So this week, Erik (our son spending a semester at University of Rostock, in Germany) has been sick. Could be the European version of the crud here but sounds like a sinus infection, to which he is prone. When I wrote this originally, it had been a few days since we’d ‘skyped’ but his girlfriend, a funny, smart, adorable girl attending a small eastern college, is my Facebook friend and she keeps me posted.
Now I have a ‘partner’ in worry, and it’s comforting. Sure, I have my husband, and he worries too. But in a quiet, sensible, non-gnashing-of-the-teeth sort of way.
Totally at odds, thank goodness, with my penchant for overreacting.
When Erik was seven weeks old, he refused to nurse on one side…howling and drowning out Star Trek: The Next Generation, the 2 a.m. feeding program of choice. (My over-the-top crush on Jean Luc Picard, as well as the time Mr. Rogers started to look real good to me, is the topic for another post. Or not at all.) With a screaming baby propped up in one arm, and “What to Expect the First Year” (the great follow-up to “What to Expect When You’re Expecting”) in the other, I read up on possible reasons.

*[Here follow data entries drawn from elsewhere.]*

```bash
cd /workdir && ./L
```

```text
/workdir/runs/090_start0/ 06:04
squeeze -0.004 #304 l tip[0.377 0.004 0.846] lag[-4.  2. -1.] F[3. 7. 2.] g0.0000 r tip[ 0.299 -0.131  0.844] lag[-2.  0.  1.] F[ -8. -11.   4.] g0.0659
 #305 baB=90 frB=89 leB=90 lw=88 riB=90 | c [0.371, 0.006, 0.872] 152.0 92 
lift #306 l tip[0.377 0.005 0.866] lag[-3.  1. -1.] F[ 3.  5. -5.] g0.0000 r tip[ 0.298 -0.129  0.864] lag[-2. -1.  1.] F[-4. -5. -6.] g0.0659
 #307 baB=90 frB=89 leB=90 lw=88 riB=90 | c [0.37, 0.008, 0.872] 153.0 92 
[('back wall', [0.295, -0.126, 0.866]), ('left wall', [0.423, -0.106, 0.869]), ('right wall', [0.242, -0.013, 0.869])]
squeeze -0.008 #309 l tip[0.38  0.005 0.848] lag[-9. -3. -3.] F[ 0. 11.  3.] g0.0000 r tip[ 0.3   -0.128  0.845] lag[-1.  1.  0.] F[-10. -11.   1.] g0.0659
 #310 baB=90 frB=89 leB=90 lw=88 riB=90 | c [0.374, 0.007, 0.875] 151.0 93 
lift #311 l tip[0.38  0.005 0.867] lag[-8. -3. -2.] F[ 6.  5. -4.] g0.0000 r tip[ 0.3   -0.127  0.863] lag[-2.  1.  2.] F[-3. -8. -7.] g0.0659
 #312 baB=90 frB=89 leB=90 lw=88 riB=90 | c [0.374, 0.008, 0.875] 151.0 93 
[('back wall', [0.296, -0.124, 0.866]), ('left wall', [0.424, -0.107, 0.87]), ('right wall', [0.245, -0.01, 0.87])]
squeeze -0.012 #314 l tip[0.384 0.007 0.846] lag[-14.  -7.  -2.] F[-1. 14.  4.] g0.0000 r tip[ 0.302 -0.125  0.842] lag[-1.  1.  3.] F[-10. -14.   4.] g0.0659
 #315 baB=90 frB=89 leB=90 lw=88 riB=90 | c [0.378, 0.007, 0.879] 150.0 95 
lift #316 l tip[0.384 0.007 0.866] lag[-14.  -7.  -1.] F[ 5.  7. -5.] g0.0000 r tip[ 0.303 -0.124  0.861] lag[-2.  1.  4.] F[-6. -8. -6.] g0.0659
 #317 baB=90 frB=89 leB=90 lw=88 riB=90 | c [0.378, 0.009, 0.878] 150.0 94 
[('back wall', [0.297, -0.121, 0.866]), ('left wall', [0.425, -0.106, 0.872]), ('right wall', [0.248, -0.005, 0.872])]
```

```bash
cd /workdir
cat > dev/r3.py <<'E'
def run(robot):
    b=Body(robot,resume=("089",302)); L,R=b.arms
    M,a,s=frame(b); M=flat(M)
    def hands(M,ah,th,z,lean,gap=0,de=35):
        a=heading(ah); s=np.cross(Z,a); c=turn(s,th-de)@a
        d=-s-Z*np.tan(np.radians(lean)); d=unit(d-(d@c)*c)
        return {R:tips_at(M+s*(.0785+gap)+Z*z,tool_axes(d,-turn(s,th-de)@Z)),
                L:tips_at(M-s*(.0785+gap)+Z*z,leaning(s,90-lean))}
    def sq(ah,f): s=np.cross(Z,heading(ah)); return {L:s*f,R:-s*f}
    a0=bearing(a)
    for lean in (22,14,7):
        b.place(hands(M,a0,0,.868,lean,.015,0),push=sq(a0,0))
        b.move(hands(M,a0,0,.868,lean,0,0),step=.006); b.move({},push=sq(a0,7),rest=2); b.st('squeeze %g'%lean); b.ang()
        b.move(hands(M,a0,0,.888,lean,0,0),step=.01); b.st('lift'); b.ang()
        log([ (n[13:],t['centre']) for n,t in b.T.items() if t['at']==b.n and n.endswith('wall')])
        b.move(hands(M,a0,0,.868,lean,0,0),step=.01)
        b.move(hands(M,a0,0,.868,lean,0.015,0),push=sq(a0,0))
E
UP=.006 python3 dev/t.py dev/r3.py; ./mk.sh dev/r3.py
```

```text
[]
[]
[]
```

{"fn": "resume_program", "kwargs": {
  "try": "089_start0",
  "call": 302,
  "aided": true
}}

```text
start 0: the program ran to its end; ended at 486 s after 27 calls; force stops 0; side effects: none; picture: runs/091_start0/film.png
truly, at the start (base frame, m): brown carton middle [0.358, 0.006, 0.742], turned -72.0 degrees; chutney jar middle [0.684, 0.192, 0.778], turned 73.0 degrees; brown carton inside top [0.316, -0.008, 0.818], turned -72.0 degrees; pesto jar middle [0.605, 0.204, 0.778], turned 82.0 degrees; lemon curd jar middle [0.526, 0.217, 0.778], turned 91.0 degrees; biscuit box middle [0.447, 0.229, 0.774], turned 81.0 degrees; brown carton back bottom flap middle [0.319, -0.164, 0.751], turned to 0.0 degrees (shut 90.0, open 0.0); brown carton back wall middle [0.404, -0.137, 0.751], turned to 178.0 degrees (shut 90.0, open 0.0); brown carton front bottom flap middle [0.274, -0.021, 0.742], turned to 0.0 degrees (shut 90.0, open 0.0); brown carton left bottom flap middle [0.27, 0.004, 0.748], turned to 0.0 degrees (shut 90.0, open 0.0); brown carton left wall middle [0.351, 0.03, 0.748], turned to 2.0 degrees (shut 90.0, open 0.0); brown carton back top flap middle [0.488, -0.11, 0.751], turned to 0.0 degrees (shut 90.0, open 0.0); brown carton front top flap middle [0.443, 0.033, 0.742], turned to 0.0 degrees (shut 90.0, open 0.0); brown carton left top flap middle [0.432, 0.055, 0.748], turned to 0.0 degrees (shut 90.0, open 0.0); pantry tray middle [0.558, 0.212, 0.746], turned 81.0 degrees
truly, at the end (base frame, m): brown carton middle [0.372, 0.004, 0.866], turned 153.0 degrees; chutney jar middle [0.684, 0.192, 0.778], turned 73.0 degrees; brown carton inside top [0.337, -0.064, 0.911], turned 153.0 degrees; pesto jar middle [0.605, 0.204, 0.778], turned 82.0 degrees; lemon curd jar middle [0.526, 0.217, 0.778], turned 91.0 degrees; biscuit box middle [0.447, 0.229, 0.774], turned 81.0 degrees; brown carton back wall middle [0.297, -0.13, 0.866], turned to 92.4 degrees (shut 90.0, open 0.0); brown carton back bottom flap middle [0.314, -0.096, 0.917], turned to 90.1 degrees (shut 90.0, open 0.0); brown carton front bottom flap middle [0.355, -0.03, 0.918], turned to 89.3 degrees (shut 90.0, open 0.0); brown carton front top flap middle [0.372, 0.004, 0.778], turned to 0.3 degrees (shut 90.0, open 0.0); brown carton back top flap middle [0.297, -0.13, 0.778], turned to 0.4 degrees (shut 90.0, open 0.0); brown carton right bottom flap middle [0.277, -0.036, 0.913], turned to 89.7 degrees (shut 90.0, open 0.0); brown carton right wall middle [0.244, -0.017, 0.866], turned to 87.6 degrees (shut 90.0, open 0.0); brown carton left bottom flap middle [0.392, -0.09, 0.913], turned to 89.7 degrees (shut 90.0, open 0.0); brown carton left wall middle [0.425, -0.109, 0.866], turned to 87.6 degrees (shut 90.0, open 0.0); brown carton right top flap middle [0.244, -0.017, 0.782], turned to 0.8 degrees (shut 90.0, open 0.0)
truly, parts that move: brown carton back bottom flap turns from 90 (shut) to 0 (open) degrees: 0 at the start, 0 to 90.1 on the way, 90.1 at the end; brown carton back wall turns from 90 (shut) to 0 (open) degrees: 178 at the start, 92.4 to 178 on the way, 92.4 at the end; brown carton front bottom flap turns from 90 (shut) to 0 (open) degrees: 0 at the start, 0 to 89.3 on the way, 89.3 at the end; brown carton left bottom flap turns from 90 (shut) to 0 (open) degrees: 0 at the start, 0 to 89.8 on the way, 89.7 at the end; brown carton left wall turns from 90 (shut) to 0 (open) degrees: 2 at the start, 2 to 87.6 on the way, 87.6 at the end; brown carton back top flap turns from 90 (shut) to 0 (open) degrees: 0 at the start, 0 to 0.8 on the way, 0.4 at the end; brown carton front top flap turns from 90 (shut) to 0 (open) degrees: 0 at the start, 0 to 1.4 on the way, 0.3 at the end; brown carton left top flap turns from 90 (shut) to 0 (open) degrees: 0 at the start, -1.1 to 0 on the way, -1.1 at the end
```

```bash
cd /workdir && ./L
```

Ear infection caught my bleary eye.
Off I trudged the next day with infant in tow to the pediatrician’s. The doctor was not an unkind man, having ‘signed off’ on the two of us staying an extra day in the hospital when the pipes froze in our apt. in Flagstaff, Arizona…coldest winter in recent years there. Later we’d tell Erik the story that there was ‘even snow on the cactuses’ that December.
The doc told me point blank that babies that young do not get ear infections but he’d humor me and look in the kid’s ear.
Much to the doctor’s surprise…a bright red ear infection met his eye.
We changed pediatrician’s.
The familiar tale follows of more ear infections, tubes, later allergy shots. Erik’s a fairly healthy kid, except for the recurring sinus and a rather stoic one…like his father.
Nevertheless, I worry. This son is an ocean away, battling a bug, taking classes in a language he’s fairly fluent in…but still.
But still I feel vaguely sick…homesick for having him home, knowing all the time, as I did the first time he went away for a protracted amount of time, that it’s just the harbinger of things to come…the natural order of things.
If we do our job right as parents, if we follow our intuition and care for our children, it’s their job to leave us.